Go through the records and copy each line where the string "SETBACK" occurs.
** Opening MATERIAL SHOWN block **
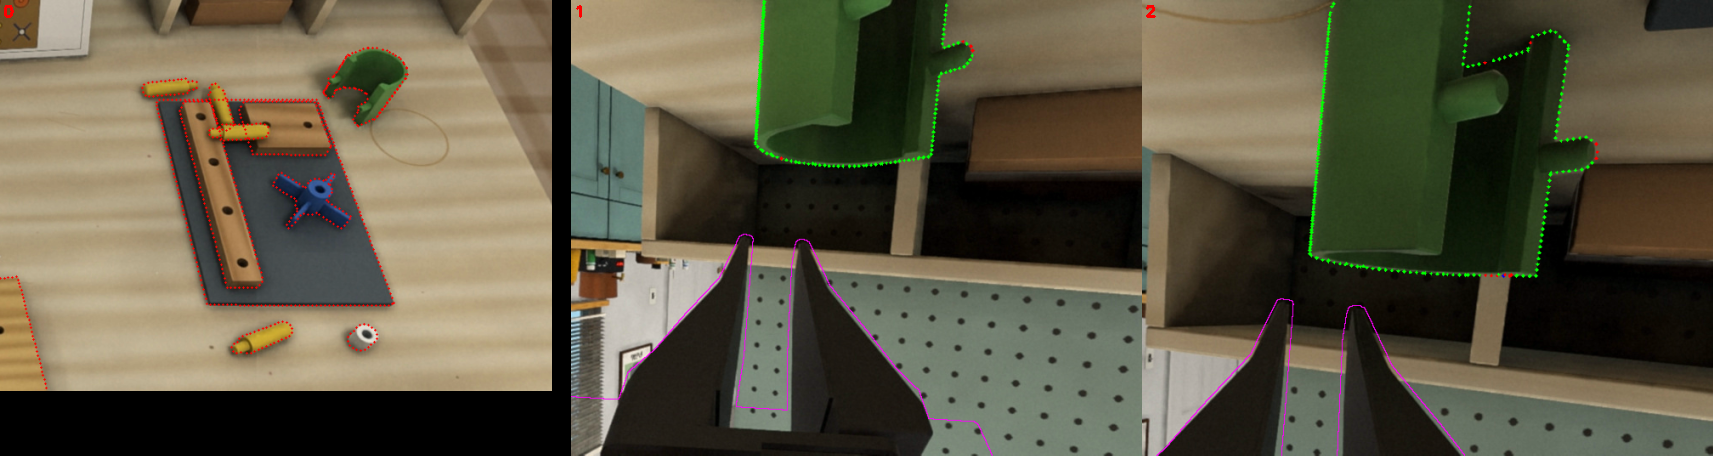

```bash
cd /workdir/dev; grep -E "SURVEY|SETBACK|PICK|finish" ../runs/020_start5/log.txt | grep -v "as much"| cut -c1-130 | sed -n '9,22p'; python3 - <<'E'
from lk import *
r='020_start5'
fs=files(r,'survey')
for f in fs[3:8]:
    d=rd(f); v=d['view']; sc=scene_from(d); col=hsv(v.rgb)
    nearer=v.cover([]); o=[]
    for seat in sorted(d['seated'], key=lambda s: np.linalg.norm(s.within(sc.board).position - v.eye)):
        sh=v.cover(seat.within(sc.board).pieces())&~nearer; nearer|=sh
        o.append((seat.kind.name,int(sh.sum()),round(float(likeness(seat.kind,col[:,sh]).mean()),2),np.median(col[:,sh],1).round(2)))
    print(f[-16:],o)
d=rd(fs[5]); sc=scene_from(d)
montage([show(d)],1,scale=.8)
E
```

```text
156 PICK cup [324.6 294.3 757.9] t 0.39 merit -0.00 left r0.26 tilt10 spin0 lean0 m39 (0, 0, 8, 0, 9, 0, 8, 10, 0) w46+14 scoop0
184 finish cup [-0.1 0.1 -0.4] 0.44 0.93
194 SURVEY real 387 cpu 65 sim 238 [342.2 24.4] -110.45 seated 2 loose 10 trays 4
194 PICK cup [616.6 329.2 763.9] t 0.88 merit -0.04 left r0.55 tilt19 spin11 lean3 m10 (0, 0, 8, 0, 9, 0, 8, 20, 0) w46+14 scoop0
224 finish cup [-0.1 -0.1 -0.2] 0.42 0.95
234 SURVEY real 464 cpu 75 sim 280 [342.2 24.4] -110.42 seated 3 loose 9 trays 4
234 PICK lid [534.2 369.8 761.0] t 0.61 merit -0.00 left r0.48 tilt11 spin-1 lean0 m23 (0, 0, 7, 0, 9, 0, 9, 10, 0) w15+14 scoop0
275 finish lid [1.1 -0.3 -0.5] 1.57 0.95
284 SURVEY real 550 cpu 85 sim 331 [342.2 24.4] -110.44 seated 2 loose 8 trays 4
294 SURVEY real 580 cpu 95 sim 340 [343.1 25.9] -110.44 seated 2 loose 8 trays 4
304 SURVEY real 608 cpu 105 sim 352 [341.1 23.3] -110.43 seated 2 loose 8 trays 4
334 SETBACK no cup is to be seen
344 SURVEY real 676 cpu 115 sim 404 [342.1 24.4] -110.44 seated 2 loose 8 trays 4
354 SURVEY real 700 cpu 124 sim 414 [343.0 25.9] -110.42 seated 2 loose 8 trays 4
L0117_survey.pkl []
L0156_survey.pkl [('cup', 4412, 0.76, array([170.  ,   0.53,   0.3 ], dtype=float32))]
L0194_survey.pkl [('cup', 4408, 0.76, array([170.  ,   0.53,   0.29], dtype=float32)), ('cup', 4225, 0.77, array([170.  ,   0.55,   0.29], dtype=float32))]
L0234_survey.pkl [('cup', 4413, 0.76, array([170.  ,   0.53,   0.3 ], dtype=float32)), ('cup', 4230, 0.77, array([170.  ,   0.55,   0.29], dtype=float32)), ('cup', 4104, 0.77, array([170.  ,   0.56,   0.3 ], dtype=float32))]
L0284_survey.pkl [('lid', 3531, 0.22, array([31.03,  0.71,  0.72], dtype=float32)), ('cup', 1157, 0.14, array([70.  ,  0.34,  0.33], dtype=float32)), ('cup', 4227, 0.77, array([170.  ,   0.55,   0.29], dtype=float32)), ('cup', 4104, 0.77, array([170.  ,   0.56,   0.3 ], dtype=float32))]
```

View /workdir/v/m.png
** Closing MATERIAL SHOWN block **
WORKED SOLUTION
cd /workdir/dev; grep -E "SURVEY|SETBACK|PICK|finish" ../runs/020_start5/log.txt | grep -v "as much"| cut -c1-130 | sed -n '9,22p'; python3 - <<'E'
334 SETBACK no cup is to be seen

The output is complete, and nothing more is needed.